One thing that’s always struck me as strange about modern NNs is they tend to be two-dimensional and one-directional, right?
Whereas our brains are three-dimensional and have neural feedback loops. It seems clear to me that those feedback loops are an essential part of “thought”.
Any idea why more architectures don’t have neural loops built into them? Is it because they would cost too much to train? Lack of control?
Good point, and yes, feedback is critical in CNS networks at several levels.
But much of neural network analyses started with neural retina (retina is a fun word that is derived from reticulum = net). And the retina is mainly a feed-forward system or was perceived as such in the 1950s through 1970s.
Even the cortex was and still is crudely modeled using mainly feed-forward connections.
But the more you know about CNS structure and function, the more you see and appreciate feedback. Horizontal cells in retina provide a strong feedback integration/bias signal back to rod photoreceptors. Reciprocal dendro-dendritic synapses are key in many systems. Presynaptic terminals also respond to the same and transmitters that they release and the ion fluxes that they induce.
At the level of connectomes the recursion is deep and hierarchical—see the lovely work by David van Essen and colleagues on the laughably complex connections among the dozens of cortical regions that respond to visual input from thalamus and midbrain (by the way—true, this is even in mouse).
The ultimate feedback is of course generated by our own behavior——whether a blink, a saccade, or our own movements.
Plunk an LLM in a Roomba but add with more input modes and more recursive self-prompting. That is a non-threatening start at what could also become SkyNet.
Our brains are highly concurrent/distributed systems where each neuron exists & acts independently of any specific task you give the network. Inputs (both from external sources/senses as well as other neurons) might come in at different times, and neurons continuously compute their excitation levels (and then, with a bit of delay, might or might not go on to excite their neighbors). Put differently, there is no such thing as an inference "run", where you provide an input to the NN, follow its topology and do all your matrix computations, and then get an output. It's a highly cyclic machine that continuously reads inputs and continuously produces outputs. Heck, it seems that parts of the brain are active even when there's very little input and no visible output (like when you're dreaming). The feedback loops you mentioned certainly play a huge role here – excitations can take on a life of their own.
> Is it because they would cost too much to train?
I think it's both: Even a single run of, say, ChatGPT is already quite expensive in terms of compute and now you want to keep the network "alive" at all times – that would surely cost orders of magnitudes more. But on top of that, by introducing a time axis and continuously feeding inputs to the network and reading its outputs, you also lost that clear input—output relationship that training data exhibits these days. While it's certainly possible to introduce a time dimension to training data, too, that seems like a whole different ballgame to me.

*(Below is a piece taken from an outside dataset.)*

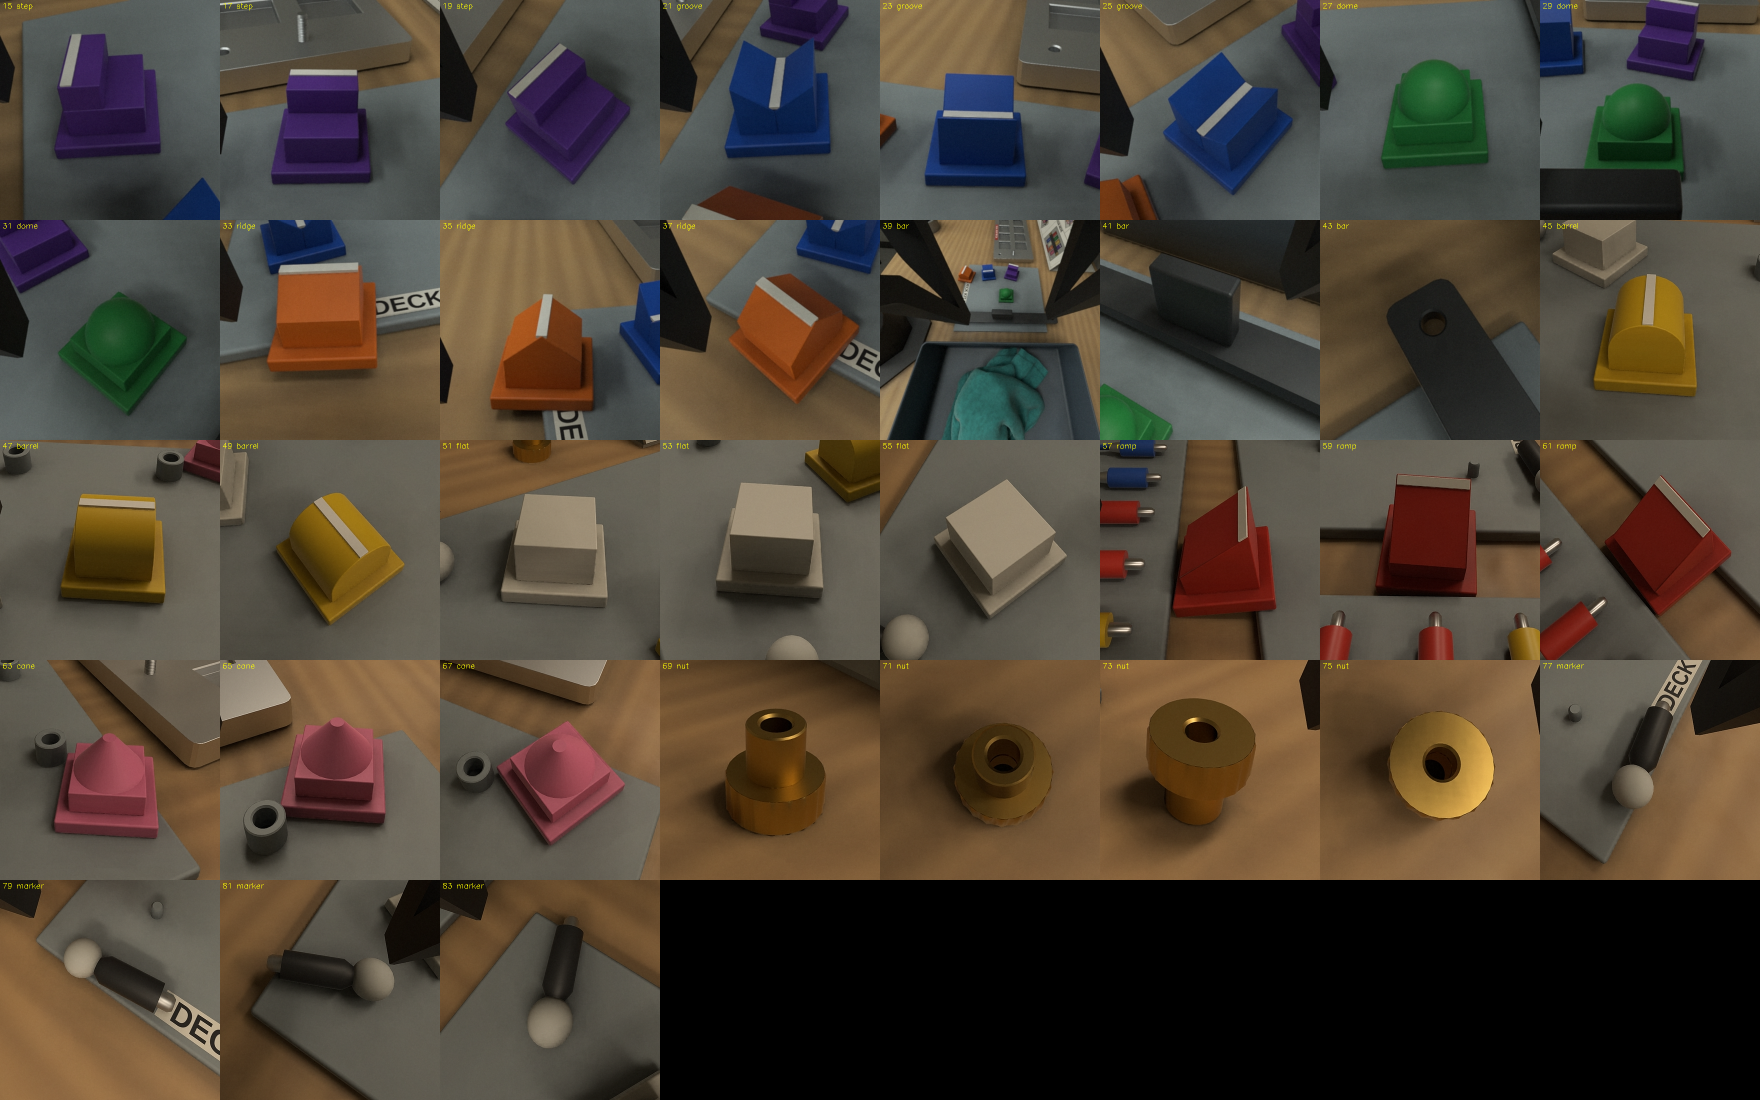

I was just thinking lately that brains rewire themselves all the time. That's how they learn. Neural networks, though, never do. There's a separate training stage that (from my understanding) runs the thing in reverse and modifies the weights to move the output closer to what is desired. After that, the weights are never updated.
Also, yes, information always flows through a neural network in one direction, from inputs to outputs, then leaves it. Whether the inference result was correct or wrong, it doesn't have any effect on the weights.
So I'm thinking that there is a need for some new kind of neural network architecture that can 1) update its own weights all the time, not just when training, and 2) propagate information in reverse direction from outputs to inputs, or have "backwards" connections between layers. Maybe have a set of outputs that tell the system whether and how the NN wants its own weights updated?
You automatically get exponential, recursive and hyperbolic behavior when your predictions are recycled. On paper there is very little middle ground between rote repetition and a spiritual peak experience. This is probably why consciousness emerges.
The dimensionality isn't 2 or 3 dimensional. Value systems may have such dual or triune symmetry. The dimensionality is IIRC said to be nominally 1000. I would wager the average is the same as the number of muscles in the human body.
More than that, our brains have multiple input and output devices that simultaneously interact with the brain. Proprioception, sight, hearing, touch inputs. Movement, cognition, hormone regulation as outputs. There's a biological basis for why walking stimulates thought, the same networks are involved.
It's not the same thing as training the same NxM deep neural network on multiple modalities and then sending one signal or the other into the input end.
I feel this is mostly a good display of the confusion around what the heck is even doing what at this point. You can count me in this camp. And I am terribly interested to know.
Whereas our brains are three-dimensional and have neural feedback loops. It seems clear to me that those feedback loops are an essential part of “thought”.
Any idea why more architectures don’t have neural loops built into them? Is it because they would cost too much to train? Lack of control?